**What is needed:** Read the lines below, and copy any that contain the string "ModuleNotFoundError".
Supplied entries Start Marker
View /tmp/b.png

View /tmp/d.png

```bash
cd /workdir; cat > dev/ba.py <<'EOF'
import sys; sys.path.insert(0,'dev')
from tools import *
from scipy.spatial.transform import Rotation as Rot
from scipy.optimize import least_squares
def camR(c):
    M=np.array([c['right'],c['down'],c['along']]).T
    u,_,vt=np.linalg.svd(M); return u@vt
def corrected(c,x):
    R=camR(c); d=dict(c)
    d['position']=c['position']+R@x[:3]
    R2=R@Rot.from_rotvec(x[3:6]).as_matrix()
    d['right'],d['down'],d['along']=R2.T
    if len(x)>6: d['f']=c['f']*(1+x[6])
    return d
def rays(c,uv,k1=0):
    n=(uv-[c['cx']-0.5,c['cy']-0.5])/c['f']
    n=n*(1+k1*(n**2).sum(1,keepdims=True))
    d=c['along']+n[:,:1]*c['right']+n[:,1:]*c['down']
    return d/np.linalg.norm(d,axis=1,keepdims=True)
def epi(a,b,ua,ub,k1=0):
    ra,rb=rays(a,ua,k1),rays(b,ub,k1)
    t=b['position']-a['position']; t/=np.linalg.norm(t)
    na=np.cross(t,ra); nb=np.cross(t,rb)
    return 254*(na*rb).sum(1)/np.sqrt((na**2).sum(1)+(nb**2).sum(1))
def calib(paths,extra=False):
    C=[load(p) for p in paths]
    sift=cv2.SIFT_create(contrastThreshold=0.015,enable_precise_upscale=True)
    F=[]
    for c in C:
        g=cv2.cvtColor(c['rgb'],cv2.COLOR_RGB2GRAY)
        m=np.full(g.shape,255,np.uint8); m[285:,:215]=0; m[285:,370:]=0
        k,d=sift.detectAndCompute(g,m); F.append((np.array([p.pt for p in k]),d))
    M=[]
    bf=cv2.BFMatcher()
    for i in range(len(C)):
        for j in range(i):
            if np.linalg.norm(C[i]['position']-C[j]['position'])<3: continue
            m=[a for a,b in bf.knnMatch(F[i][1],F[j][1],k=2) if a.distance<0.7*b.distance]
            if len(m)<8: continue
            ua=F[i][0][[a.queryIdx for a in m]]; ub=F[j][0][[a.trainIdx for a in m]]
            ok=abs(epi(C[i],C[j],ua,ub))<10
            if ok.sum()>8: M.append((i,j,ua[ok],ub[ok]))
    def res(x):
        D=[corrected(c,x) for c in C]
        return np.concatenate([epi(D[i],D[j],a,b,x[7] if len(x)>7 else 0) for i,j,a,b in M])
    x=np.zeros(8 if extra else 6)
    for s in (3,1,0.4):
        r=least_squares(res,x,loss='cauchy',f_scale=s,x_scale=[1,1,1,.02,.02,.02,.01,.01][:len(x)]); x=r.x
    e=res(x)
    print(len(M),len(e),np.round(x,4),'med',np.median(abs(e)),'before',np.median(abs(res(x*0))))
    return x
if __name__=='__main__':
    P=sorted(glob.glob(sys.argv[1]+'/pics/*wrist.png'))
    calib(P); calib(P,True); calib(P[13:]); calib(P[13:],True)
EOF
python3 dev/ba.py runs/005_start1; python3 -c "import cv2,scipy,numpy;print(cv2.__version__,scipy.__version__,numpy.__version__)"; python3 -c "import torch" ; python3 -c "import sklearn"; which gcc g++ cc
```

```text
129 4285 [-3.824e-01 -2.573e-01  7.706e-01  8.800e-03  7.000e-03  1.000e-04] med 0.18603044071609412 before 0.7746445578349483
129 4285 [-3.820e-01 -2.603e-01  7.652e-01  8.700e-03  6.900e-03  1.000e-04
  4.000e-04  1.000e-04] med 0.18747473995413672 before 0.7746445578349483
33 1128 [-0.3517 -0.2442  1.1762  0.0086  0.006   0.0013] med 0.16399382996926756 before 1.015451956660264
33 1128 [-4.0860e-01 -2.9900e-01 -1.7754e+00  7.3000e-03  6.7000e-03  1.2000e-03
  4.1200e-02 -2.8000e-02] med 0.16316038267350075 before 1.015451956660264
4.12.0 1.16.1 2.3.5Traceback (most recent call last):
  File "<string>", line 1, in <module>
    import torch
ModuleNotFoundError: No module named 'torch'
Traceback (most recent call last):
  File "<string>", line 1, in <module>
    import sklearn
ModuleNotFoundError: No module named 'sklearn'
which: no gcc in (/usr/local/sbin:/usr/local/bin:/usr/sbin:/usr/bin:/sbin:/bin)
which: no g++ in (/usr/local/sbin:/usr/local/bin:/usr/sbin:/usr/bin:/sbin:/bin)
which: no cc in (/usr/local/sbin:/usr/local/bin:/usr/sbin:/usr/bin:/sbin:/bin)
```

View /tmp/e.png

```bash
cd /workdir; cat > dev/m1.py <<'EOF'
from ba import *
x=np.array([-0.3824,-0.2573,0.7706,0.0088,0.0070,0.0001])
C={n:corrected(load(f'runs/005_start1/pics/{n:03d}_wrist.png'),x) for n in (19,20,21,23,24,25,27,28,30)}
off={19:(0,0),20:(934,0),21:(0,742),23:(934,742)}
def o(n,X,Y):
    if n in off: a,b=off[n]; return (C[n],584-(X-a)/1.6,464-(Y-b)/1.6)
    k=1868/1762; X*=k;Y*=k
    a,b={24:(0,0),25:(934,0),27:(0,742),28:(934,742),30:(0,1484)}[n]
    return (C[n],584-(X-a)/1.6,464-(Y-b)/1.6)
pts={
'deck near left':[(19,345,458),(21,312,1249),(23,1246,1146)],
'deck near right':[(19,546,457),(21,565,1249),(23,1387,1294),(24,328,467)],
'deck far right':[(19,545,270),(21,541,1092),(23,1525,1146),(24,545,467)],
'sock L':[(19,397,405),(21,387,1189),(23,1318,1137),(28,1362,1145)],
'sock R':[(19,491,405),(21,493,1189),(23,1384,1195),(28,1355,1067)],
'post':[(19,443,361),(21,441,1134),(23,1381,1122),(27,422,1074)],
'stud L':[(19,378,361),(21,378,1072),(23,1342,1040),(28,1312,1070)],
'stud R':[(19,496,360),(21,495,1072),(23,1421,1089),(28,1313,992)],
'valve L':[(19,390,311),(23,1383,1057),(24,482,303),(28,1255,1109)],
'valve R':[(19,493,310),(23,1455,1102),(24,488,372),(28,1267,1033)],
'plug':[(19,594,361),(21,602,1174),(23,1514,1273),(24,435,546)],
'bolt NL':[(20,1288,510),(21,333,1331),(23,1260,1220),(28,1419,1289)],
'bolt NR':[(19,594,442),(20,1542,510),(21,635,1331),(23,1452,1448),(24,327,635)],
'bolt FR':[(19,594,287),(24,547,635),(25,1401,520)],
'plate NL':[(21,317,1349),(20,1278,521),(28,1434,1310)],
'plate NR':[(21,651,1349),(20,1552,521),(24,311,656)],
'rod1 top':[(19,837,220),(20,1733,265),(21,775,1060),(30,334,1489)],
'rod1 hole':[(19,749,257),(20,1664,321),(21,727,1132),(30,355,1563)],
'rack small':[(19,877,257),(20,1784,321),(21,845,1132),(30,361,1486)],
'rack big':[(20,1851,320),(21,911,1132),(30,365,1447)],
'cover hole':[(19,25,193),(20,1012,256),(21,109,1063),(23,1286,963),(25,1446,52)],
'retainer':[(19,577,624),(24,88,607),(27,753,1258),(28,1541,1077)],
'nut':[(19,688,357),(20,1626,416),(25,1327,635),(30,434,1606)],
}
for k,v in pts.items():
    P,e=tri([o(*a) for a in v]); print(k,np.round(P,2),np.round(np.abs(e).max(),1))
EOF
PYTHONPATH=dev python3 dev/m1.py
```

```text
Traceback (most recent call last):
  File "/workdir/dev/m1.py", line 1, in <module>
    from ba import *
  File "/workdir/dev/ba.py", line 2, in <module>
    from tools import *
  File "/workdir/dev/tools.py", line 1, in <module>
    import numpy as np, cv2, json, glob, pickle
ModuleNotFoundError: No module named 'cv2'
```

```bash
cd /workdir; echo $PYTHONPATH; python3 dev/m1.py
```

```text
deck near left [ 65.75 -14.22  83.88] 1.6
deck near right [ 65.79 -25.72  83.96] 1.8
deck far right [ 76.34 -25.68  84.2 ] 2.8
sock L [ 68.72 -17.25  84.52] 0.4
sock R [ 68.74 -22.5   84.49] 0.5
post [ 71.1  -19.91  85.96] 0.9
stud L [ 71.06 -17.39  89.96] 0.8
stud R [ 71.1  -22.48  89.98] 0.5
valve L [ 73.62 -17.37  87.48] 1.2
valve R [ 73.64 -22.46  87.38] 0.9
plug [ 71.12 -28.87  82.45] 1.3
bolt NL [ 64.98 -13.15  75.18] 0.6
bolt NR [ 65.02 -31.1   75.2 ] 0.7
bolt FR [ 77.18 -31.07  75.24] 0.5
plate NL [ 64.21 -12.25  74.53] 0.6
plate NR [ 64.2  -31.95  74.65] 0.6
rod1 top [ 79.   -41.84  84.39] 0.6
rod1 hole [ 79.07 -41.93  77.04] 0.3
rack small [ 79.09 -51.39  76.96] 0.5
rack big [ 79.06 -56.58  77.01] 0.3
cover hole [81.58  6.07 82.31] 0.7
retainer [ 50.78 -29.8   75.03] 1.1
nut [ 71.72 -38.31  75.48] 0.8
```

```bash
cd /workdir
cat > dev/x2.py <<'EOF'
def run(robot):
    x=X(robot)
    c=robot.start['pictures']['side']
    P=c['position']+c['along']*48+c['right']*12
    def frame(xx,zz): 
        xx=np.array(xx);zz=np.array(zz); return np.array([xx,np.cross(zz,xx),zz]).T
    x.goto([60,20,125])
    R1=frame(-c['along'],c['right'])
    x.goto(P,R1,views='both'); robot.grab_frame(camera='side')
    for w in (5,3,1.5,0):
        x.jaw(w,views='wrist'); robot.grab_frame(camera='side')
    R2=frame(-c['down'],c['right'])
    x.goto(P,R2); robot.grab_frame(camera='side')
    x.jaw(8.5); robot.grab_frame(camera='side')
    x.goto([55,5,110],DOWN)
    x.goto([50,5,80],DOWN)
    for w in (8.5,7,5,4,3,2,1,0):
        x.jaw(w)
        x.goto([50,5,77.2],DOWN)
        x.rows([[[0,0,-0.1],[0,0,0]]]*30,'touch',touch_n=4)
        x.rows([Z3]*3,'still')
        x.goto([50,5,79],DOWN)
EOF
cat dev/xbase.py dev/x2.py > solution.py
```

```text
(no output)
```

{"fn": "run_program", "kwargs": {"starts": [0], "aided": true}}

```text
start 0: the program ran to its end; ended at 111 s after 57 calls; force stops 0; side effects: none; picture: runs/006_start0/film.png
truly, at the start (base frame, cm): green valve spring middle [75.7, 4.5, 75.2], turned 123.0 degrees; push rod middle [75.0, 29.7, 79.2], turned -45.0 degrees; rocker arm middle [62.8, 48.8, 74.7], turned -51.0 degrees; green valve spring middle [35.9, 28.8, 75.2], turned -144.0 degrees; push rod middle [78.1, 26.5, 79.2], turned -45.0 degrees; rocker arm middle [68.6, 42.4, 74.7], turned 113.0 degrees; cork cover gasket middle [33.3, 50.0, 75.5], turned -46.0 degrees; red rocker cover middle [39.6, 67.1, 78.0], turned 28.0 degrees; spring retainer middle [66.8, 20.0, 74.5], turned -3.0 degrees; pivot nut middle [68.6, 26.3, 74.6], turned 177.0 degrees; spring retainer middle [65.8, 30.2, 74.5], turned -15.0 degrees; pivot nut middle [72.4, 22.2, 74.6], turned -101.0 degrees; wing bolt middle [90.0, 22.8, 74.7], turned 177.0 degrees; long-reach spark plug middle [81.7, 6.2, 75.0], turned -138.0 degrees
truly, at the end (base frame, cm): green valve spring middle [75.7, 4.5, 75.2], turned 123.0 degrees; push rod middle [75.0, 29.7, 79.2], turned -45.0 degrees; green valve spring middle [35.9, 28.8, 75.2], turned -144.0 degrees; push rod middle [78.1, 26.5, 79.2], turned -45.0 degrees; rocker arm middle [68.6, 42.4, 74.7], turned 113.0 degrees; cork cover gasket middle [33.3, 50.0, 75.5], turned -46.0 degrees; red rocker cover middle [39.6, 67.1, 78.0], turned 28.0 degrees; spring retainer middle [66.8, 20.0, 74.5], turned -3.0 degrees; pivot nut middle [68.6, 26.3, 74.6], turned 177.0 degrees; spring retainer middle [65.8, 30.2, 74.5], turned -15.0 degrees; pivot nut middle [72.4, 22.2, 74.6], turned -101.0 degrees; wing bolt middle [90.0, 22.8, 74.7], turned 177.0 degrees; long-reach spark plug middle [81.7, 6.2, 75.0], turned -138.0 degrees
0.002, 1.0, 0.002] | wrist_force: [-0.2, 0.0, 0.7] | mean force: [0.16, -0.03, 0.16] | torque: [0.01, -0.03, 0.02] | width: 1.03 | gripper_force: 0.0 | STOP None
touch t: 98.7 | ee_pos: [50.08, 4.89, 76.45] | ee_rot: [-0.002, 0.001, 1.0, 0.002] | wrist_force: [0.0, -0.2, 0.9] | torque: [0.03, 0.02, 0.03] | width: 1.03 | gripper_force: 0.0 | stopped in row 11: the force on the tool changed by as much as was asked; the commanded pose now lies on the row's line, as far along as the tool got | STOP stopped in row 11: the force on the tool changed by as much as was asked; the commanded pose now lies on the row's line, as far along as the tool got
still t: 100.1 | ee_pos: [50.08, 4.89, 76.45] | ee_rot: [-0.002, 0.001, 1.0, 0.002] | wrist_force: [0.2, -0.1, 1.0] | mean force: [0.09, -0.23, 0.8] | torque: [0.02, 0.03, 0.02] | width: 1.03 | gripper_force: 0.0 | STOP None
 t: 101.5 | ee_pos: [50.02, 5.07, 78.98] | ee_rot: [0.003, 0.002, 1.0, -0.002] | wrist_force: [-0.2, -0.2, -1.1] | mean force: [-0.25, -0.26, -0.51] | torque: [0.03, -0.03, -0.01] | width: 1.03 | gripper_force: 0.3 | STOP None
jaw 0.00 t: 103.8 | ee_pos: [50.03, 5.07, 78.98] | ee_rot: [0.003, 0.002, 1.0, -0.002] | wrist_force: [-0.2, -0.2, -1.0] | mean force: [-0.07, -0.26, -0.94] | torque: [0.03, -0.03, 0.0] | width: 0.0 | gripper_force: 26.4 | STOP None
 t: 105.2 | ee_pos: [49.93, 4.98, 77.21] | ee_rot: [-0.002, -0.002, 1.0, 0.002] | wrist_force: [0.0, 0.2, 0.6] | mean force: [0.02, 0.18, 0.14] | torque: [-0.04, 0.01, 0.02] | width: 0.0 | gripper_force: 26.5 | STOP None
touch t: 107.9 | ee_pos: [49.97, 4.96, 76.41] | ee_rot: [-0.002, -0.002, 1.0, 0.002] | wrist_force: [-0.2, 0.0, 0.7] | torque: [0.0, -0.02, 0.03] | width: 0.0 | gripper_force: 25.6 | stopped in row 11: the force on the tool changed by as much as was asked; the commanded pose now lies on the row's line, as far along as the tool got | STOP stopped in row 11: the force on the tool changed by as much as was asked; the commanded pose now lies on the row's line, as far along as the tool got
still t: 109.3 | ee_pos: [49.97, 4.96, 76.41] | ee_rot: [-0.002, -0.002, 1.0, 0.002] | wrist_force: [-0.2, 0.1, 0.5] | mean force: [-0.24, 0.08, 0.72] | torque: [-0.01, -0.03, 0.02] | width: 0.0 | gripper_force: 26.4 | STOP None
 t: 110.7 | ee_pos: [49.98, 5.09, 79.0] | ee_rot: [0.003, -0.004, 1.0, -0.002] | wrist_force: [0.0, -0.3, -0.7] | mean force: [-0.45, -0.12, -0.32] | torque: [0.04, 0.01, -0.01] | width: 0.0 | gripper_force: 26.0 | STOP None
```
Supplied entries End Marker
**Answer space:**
ModuleNotFoundError: No module named 'torch'
ModuleNotFoundError: No module named 'sklearn'
ModuleNotFoundError: No module named 'cv2'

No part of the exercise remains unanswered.